That is to say, in some embodiments the predetermined pilot symbol
phase range may cover only a subset of all possible symbol phase
values of an employed digital modulation scheme used for the data
symbols. In embodiments the hypothetical pilot symbol of a
plurality of possible pilot symbols may have at most a
predetermined maximum angular offset from a predetermined axis
through a constellation diagram of the digital modulation scheme.
In embodiments this offset may be less than 45.degree., less than
30.degree., less than 20.degree., less than 10.degree., or
0.degree.. Thereby the predetermined axis may be a bisecting line
of a quadrant of the constellation diagram. In some embodiments the
predetermined pilot symbol phase range may correspond to less than
four (e.g., three or one) possible discrete pilot symbol phase
values.
[0029] In one or more embodiments the phase estimator may further
be operable or configured to perform blind phase estimation prior
to or after estimating the phase of the transmission channel based
on the comparison of the received symbol with the hypothetical
pilot symbol. With such embodiments phase estimation results may be
further improved.
[0030] In one or more embodiments the receiver may further be
operable or configured to extract the transmitted one or more
non-predetermined bits corresponding to a pilot symbol based on a
result of the comparison. That is to say, the receiver may detect
one or more non-predetermined bits from a pilot symbol,
respectively. With such embodiments an additional information
transport from transmitter to receiver via the pilots may take
place.
[0031] Some embodiments comprise digital circuitry installed within
the transmitters/receivers for performing the respective methods.

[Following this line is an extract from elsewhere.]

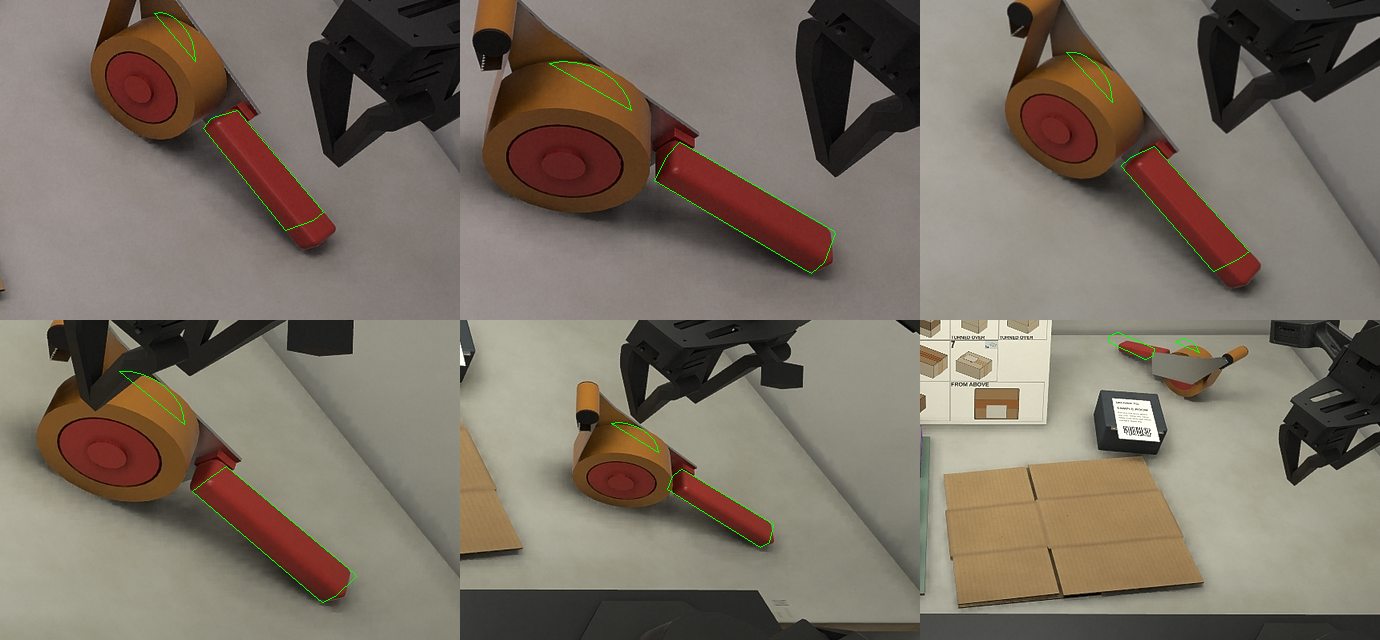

Such a digital control circuitry, e.g., a digital signal processor
(DSP), a Field-Programmable Gate Array (FPGA), an
Application-Specific Integrated Circuit (ASIC), or a general
purpose processor, needs to be programmed accordingly. Hence, yet
further embodiments also provide a computer program having a
program code for performing embodiments of the method, when the
computer program is executed on a computer or a programmable
hardware device.
[0032] Embodiments may decrease pilot-related overhead, thereby
increasing the gross data rate of the transmission system for a
given data baud rate. Some embodiments may also increase forward
error correction capabilities by embedding the additional FEC
overhead or low-rate tributaries into the pilot symbols, thereby
potentially increasing the reach of optical transmission systems.
Alternatively, additional information such as channel measurements
or network management information can be transmitted as embedded
information into the pilot symbols.
BRIEF DESCRIPTION OF THE FIGURES
[0033] Some embodiments of apparatuses and/or methods will be
described in the following by way of example only, and with
reference to the accompanying figures, in which
[0034] FIG. 1 illustrates a block diagram of an exemplary
communication system employing blind phase estimation;
[0035] FIG. 2 illustrates a block diagram of an exemplary
communication system employing pure pilot-based phase
estimation;
[0036] FIG. 3 illustrates a block diagram of an exemplary
communication system employing pilot-based phase estimation with
second stage blind fine phase refinement;
[0037] FIG. 4 illustrates a block diagram of an exemplary
communication system employing semi-blind pilot-based phase
estimation with first stage performing a coarse blind phase
estimation and the second stage using pilots to refine the
estimate;
[0038] FIG. 5 illustrates a block diagram of an exemplary
communication system employing pilot-based phase estimation using
superimposed pilots;
[0039] FIG. 6 illustrates 16-QAM transmission with regular
determinstic pilots helping to estimate phase offsets
(P.sub.s=4);
[0040] FIG. 7 shows a block diagram of a communication system
according to an embodiment;
[0041] FIGS. 8a-e shows 16-QAM transmission with regular
non-determinstic pilots according to various exemplary
embodiments;
[0042] FIGS. 9a-j shows 64-QAM transmission with regular
non-determinstic pilots according to various exemplary
embodiments;
[0043] FIG. 10 illustrates a block diagram of an exemplary
communication system employing partially determinstic pilot-based
phase estimation with second stage blind fine phase refinement
according to an embodiment;
[0044] FIG. 11 illustrates a block diagram of an exemplary
communication system employing semi-blind partially determinstic
pilot-based phase estimation with first stage performing a coarse
blind phase estimation and the second stage using partially
determinstic pilots to refine the estimate;
[0045] FIG. 12 illustrates a block diagram of an exemplary
communication system employing partially determinstic pilot-based
phase estimation with second stage blind fine phase refinement and
extracting additional information sequence that has been allocated
to the pilots; and
[0046] FIG. 13 illustrates a block diagram of an exemplary
communication system employing semi-blind partially determinstic
pilot-based phase estimation with first stage performing a coarse
blind phase estimation and the second stage using partially
determinstic pilots to refine the estimate and extracting
additional information sequence that has been allocated to the
pilots
DESCRIPTION OF EMBODIMENTS
[0047] Various example embodiments will now be described more fully
with reference to the accompanying drawings in which some example
embodiments are illustrated. In the figures, the thicknesses of
lines, layers and/or regions may be exaggerated for clarity.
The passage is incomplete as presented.